Com essa peça sobretudo,
mas também em "Cinema", de
Felipe Hirsch, "Travesties", da
Companhia de Ópera Seca, e
"Um Navio no Espaço ou Ana
Cristina César", dirigida por
Paulo José, o festival representou um grupo de encenadores
empenhados em reverter
uma tradicional hierarquia das
artes cênicas. Nestes trabalhos,
cenário, luz e trilha sonora
deixam de ser elementos
ilustrativos.
Sinais dos tempos, estavam
presentes na mostra contemporânea desta edição do festival cenografias assinadas por
Daniela Thomas ("Cinema"),
William Pereira ("Travesties"),
Márcio Medina ("Till, a Saga de
um Herói Torto") e Bia Lessa
("Formas Breves"). São nomes
habituados a lidar com essa
quebra; todos eles já exerceram
alguma outra representação artística, ou como diretores, ou
como escritores e intérpretes,
ou como escultores até.
"Estive na Bienal de Veneza
de 2009, e ali ficou muito evidente que as fronteiras entre
expressões artísticas caducaram", diz Daniela Thomas. Sua
cenografia para "Cinema" praticamente fundamenta a composição dramatúrgica da peça.

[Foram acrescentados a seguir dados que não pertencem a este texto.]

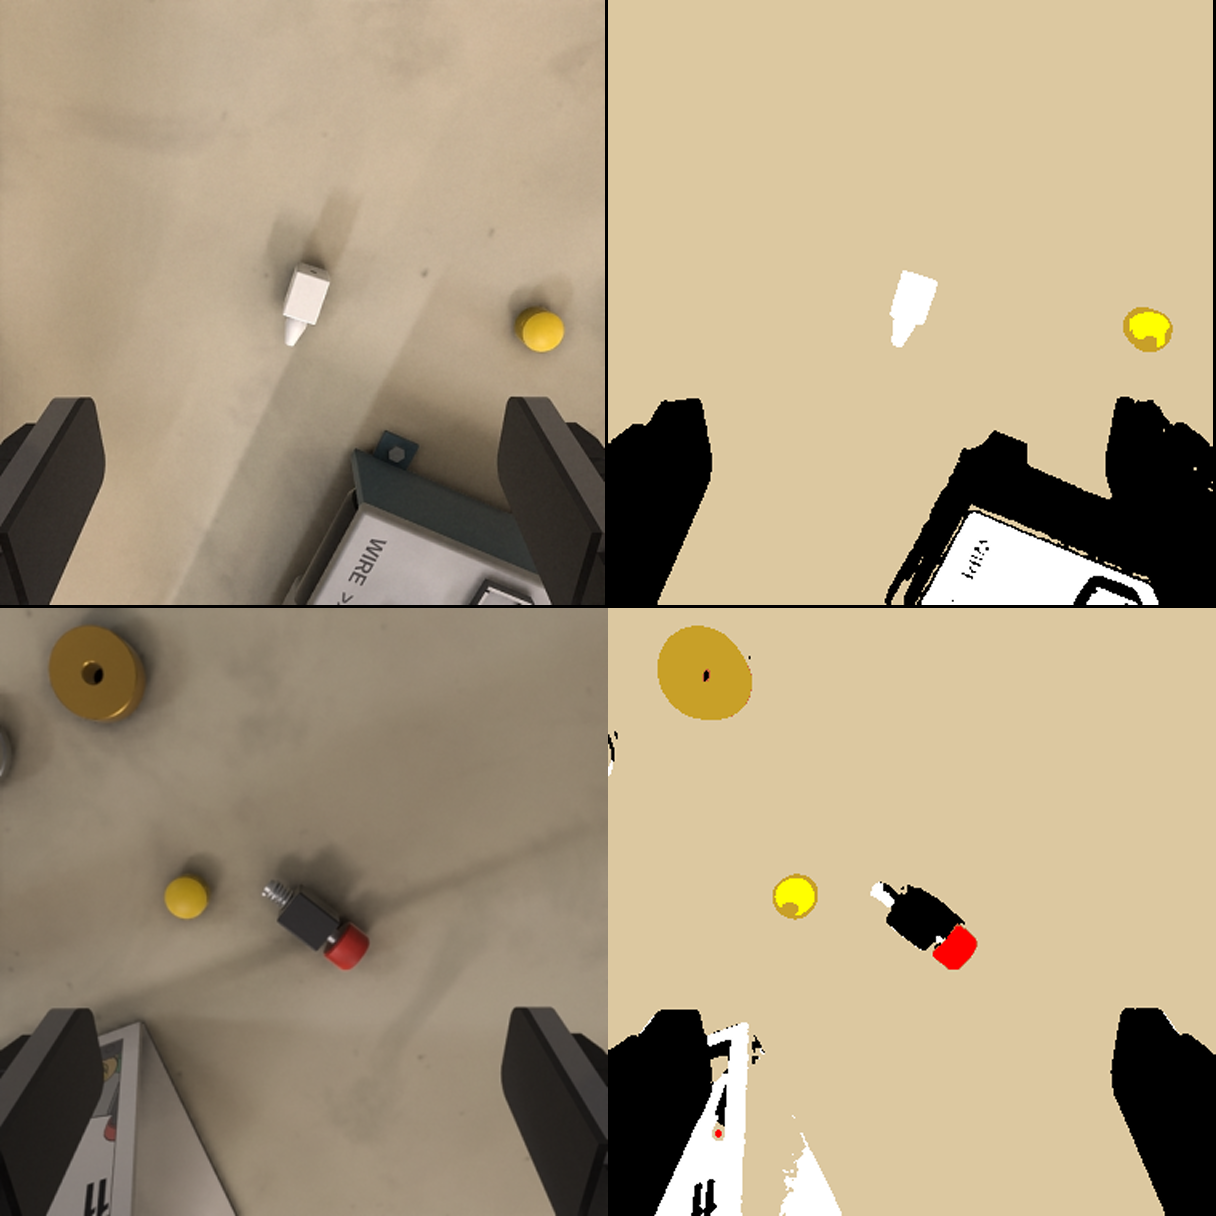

É sobre o cenário, pensado
também por Hirsch antes do
texto, que surge o protagonista
de uma história: o próprio cinema. Não é literal, mas está ali "o
retrato de uma sala de rua de
São Paulo, dessas que estão desaparecendo", define o diretor.
A iluminação reflete no rosto
dos personagens, sentados numa plateia, a luz emitida por
um projetor. Foi concebida por
Beto Bruel, iluminador que já
venceu três vezes o Shell.
De volta ao ator que se jogou
contra o cenário de "Vida",
atravessando uma de suas paredes, rasgando com o próprio
corpo um ambiente onírico e
claustrofóbico: quão próximo
estaria ele de uma ação performática, expressão hoje mais relacionada às artes visuais?
Muito próximo, responde o
diretor da peça, Márcio Abreu.
"A interface com artes de outra
natureza abre o campo de leitura do texto." Por trás daquela
cena, existe um trabalho de materiais. O próprio cenógrafo,
Fernando Marés, ganhou arranhões, testando a possibilidade
de romper a parede com o corpo. Faz lembrar a dupla Marina
Abramovic e Ulay em "Interruption in Space", de 1977, em
que ambos se jogam contra a
parede à exaustão.
O cenário de "Travesties" é
outro exemplo, chegou ao teatro Guaíra em dois caminhões.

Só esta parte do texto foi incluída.